I first discovered Murakami at the Museum of Fine Arts in Boston ten years ago. I then payed homage to his exhibits at the Institute of Contemporary Art, The Brooklyn Art Museum, and finally the Guggenheim in Bilbao, Spain. The eyeball galaxies that populate his canvases are irresistable, making his shows (clearly) addictive. A Murakami eyeball pin to adorn the lapel of my white coat: 10 euros. Murakami mushroom painting: $313,000. A trip to Bilbao to see cartoon eyeballs: priceless.

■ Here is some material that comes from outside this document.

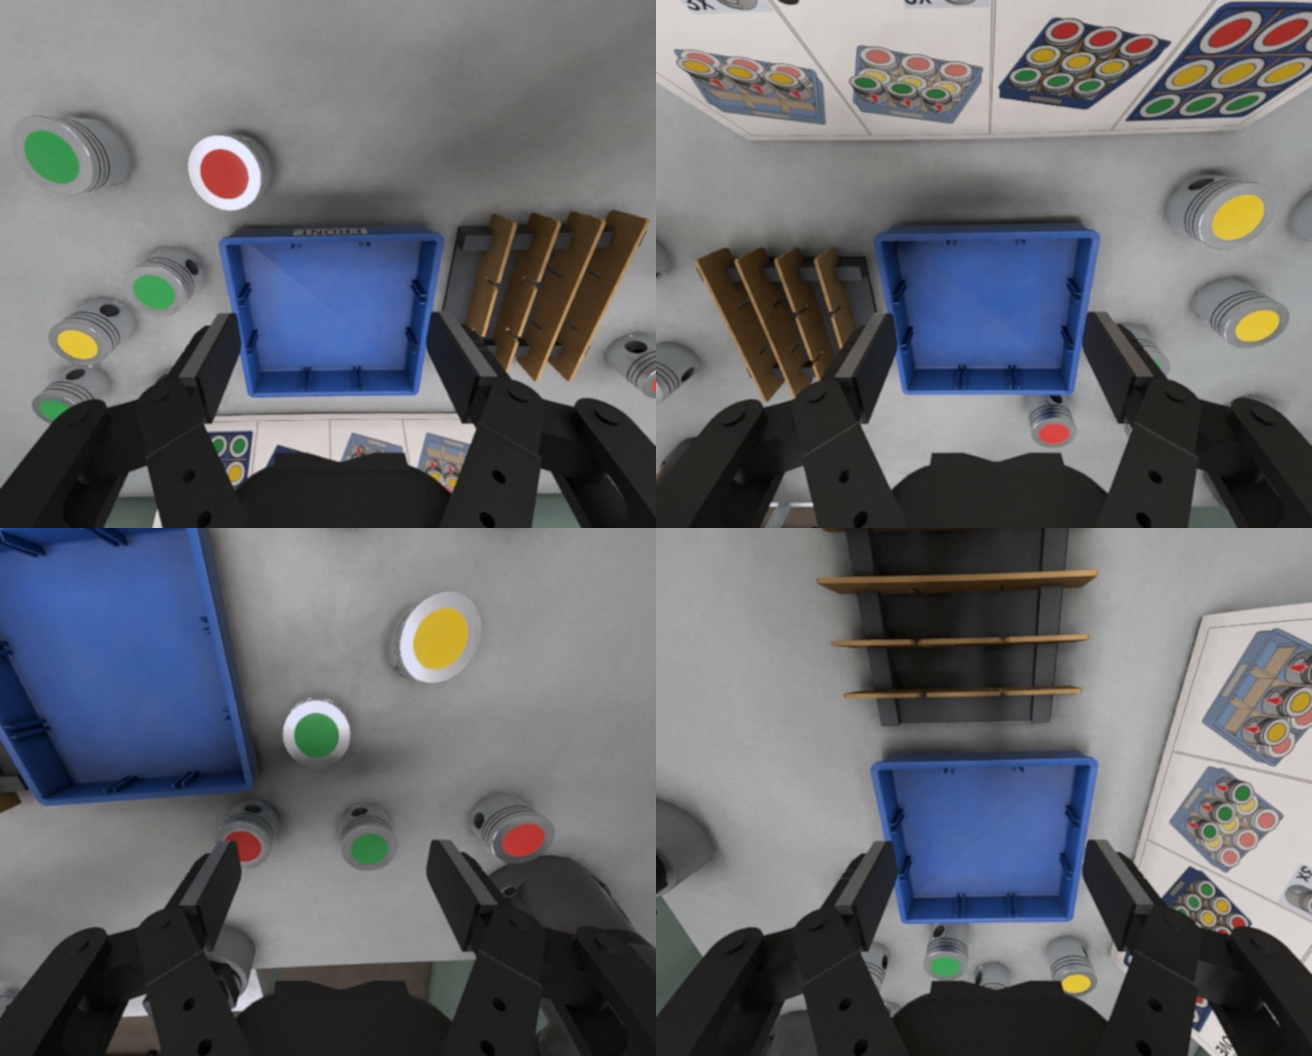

Superflat, Murakami's hallmark style, was inspired by the flat style of Japanese anime. Like Andy Warhol, Murakami strives to create "low art" and sell it as "high art" to the highest bidder. In 2001, Murakami introduced "Wink" to non-museum going masses with enormous multi-eyed balloon sculptures , that hovered delightfully over the crowds in Grand Central terminal. Since then, his work traveled around the world with stunning exhibits, becoming more and more accessible to mainstream culture. To the delight of haute couture, he also collaborated with Marc Jacobs to create the the Cherry Blossom Limited Edition, Multicolore and Eye Love handbag lines.

The critical theo
rist, Hiroki Azuma thinks the "multitude of eyes" in Murkamai's work "corresponds to the painting's deficiency of space, to its equation of gaze with castration's dysfunction." I do not care for equating gaze with castration's dysfunction (whaaa??), honestly, but I agree eyes are a great way to fill up empty space. So, for a lifetime achievement award for Eyeball Artist of the people, I nominate Takashi Murakami.